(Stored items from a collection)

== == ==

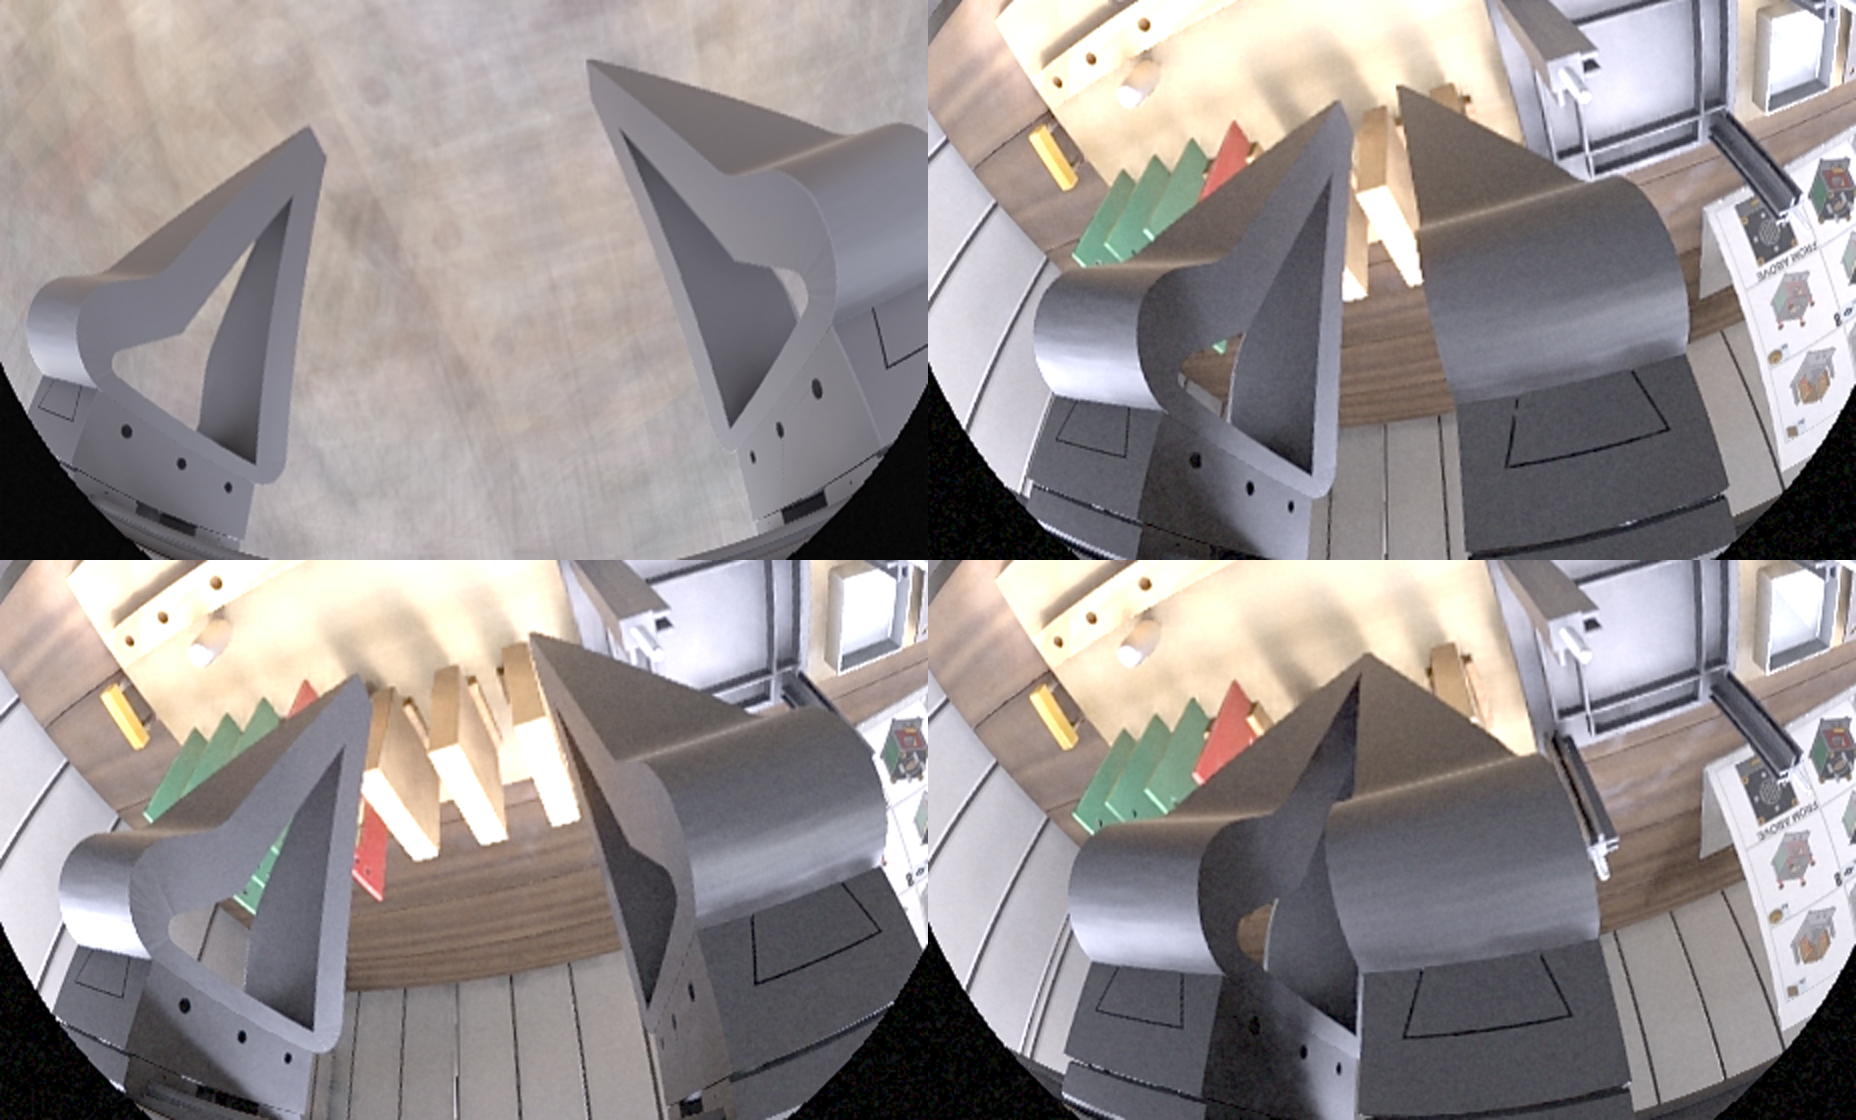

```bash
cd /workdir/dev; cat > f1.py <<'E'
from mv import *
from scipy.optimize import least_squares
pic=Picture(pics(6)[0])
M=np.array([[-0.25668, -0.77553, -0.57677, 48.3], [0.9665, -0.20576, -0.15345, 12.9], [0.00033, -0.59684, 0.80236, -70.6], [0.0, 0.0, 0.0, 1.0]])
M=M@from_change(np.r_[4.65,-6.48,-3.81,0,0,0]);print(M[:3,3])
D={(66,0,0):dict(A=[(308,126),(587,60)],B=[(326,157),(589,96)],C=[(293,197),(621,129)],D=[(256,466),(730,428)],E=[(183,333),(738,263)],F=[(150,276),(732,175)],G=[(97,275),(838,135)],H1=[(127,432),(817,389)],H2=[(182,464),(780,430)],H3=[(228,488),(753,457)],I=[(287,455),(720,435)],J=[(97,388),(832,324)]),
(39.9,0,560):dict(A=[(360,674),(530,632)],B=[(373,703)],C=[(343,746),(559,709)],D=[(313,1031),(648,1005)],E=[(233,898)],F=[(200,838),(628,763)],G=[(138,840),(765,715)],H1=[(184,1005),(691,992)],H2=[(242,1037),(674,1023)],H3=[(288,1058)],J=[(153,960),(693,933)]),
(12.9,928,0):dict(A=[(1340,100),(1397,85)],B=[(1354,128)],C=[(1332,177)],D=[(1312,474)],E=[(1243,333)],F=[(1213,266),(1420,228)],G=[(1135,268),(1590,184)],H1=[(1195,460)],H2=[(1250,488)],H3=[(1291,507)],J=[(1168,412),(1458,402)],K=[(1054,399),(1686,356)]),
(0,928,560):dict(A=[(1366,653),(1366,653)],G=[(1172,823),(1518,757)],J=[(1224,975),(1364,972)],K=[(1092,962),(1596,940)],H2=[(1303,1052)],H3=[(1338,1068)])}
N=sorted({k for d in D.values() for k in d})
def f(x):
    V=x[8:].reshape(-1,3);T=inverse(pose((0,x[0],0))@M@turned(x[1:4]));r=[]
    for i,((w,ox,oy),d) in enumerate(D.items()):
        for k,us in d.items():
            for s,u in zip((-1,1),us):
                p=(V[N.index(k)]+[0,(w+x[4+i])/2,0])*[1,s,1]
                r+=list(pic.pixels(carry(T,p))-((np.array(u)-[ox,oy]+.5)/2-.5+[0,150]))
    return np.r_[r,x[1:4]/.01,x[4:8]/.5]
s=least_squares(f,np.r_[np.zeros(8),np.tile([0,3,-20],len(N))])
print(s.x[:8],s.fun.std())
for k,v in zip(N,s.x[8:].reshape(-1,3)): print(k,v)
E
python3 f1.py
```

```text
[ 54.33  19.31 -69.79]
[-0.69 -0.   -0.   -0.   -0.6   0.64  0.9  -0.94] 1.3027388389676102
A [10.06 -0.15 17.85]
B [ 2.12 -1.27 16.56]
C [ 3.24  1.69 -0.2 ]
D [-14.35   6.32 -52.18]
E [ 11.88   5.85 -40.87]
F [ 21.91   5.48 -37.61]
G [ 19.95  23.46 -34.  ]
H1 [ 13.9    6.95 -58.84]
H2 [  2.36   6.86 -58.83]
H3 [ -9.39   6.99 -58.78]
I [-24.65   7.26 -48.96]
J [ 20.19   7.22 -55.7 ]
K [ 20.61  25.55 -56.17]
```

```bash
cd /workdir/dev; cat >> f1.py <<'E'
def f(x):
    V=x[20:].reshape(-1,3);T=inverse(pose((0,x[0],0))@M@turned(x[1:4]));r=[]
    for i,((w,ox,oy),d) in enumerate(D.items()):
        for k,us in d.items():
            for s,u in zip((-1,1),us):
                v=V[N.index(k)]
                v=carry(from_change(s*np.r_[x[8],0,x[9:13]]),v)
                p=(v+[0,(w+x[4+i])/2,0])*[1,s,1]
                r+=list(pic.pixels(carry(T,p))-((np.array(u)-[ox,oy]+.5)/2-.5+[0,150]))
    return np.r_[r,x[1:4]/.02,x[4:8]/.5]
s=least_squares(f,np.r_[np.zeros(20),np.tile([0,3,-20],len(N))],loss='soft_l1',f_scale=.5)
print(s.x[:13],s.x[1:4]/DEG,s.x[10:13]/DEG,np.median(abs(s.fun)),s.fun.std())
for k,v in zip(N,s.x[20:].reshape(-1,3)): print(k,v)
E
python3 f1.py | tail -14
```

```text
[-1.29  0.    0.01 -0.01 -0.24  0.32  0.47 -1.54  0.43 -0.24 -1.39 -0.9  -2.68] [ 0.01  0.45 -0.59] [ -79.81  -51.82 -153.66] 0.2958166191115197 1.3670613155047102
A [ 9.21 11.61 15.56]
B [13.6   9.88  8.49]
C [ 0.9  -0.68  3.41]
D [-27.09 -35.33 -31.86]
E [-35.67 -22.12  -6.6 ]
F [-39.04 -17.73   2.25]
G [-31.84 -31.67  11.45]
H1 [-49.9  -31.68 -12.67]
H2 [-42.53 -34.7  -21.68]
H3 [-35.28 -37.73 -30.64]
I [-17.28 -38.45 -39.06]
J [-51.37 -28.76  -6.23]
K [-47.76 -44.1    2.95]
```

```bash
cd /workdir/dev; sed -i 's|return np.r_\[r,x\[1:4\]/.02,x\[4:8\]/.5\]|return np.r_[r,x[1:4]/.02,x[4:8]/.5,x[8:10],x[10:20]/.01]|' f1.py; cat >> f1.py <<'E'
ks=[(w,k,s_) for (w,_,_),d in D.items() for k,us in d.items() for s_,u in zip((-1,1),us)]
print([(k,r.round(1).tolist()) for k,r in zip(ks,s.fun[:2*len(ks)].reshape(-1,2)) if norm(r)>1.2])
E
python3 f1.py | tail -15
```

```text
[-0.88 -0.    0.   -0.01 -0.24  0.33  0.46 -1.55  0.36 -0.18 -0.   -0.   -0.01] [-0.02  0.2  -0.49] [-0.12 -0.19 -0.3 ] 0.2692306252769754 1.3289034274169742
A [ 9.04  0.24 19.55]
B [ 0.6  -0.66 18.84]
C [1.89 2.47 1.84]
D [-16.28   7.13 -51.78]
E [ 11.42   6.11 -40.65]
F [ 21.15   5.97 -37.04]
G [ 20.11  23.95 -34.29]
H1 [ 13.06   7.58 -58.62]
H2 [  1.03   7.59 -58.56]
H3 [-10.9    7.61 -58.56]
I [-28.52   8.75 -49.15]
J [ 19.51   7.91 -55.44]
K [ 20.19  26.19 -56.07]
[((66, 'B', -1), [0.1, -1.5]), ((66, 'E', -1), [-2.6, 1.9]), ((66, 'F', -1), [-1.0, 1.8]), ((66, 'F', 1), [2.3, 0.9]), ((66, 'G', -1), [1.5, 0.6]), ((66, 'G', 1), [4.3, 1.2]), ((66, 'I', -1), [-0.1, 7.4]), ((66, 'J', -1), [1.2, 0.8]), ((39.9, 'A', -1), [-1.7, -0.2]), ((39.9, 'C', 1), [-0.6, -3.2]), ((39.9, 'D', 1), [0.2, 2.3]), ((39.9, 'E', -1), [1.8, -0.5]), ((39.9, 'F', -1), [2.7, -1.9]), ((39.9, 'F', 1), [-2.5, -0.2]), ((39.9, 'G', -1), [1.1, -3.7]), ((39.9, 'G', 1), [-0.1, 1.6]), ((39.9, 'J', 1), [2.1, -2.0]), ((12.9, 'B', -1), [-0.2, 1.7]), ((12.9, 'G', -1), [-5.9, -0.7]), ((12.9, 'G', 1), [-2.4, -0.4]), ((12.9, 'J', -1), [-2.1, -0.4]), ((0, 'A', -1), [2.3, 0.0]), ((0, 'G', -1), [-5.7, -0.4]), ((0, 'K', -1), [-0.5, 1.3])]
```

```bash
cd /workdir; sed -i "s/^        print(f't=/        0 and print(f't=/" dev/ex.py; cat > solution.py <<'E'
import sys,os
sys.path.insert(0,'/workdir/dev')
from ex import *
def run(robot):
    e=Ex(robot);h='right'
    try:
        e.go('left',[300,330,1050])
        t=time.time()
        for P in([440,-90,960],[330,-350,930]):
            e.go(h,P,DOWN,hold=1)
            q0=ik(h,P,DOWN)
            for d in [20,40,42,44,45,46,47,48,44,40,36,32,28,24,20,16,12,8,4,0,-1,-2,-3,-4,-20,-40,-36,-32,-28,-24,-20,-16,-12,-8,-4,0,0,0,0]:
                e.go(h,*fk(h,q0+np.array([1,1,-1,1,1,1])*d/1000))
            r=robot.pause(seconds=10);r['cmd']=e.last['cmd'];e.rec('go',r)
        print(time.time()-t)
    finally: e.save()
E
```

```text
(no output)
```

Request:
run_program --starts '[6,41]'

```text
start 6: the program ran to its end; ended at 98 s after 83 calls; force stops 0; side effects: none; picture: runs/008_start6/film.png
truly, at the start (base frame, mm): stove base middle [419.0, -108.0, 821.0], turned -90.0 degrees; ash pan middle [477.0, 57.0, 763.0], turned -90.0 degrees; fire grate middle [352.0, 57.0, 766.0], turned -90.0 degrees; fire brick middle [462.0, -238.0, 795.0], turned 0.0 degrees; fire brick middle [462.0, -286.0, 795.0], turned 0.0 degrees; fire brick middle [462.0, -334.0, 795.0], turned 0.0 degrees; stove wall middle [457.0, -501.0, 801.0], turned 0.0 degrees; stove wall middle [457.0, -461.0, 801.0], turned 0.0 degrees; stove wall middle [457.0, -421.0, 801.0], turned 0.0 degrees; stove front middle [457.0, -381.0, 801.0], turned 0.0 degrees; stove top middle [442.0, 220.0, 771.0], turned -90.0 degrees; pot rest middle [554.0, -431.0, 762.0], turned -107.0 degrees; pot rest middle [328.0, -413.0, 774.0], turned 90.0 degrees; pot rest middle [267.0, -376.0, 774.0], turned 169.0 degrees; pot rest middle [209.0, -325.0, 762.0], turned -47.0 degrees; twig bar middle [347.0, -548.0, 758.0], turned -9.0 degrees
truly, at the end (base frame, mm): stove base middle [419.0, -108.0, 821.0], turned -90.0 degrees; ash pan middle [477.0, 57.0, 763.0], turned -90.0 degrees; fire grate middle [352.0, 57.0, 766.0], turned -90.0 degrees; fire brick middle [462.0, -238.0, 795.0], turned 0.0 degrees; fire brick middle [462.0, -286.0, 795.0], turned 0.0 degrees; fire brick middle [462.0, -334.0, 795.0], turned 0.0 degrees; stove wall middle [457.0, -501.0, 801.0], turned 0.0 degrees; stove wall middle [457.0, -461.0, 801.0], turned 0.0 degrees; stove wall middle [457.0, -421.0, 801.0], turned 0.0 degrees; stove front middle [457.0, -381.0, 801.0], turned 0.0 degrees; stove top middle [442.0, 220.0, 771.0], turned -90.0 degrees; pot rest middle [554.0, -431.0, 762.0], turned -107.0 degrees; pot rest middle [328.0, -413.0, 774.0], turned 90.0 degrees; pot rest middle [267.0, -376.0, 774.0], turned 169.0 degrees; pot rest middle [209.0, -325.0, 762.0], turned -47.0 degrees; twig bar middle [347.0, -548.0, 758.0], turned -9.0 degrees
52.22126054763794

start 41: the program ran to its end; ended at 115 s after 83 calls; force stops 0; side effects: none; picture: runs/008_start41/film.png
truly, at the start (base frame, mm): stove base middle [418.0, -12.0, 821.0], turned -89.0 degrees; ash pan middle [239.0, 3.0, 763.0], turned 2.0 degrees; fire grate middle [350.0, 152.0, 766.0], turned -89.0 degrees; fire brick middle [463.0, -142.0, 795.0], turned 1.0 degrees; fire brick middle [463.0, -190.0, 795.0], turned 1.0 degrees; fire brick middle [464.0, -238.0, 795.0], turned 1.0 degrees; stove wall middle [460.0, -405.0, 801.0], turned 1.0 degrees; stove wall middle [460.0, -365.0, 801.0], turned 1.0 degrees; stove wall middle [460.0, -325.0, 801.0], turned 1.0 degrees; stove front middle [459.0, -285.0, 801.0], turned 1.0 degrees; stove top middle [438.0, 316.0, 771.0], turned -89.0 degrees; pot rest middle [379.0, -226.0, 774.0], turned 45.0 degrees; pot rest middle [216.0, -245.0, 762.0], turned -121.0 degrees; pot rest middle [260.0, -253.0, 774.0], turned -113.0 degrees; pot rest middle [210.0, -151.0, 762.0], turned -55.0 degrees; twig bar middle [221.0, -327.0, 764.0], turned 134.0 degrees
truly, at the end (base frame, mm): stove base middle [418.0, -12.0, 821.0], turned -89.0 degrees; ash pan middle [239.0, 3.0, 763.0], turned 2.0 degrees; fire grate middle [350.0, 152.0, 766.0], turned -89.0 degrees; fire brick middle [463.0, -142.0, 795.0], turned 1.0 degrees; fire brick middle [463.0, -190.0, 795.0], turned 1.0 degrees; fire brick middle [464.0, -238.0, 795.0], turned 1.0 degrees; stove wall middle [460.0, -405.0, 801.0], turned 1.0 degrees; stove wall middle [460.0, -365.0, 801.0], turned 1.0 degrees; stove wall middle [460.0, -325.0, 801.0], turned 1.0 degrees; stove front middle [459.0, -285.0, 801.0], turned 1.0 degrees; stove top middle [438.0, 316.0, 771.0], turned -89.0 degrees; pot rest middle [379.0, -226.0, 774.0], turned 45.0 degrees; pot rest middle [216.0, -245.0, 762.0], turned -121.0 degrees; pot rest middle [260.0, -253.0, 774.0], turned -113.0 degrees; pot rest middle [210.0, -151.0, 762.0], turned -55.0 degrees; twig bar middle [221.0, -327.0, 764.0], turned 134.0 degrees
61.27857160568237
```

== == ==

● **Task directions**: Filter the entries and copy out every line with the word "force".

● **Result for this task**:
start 6: the program ran to its end; ended at 98 s after 83 calls; force stops 0; side effects: none; picture: runs/008_start6/film.png
start 41: the program ran to its end; ended at 115 s after 83 calls; force stops 0; side effects: none; picture: runs/008_start41/film.png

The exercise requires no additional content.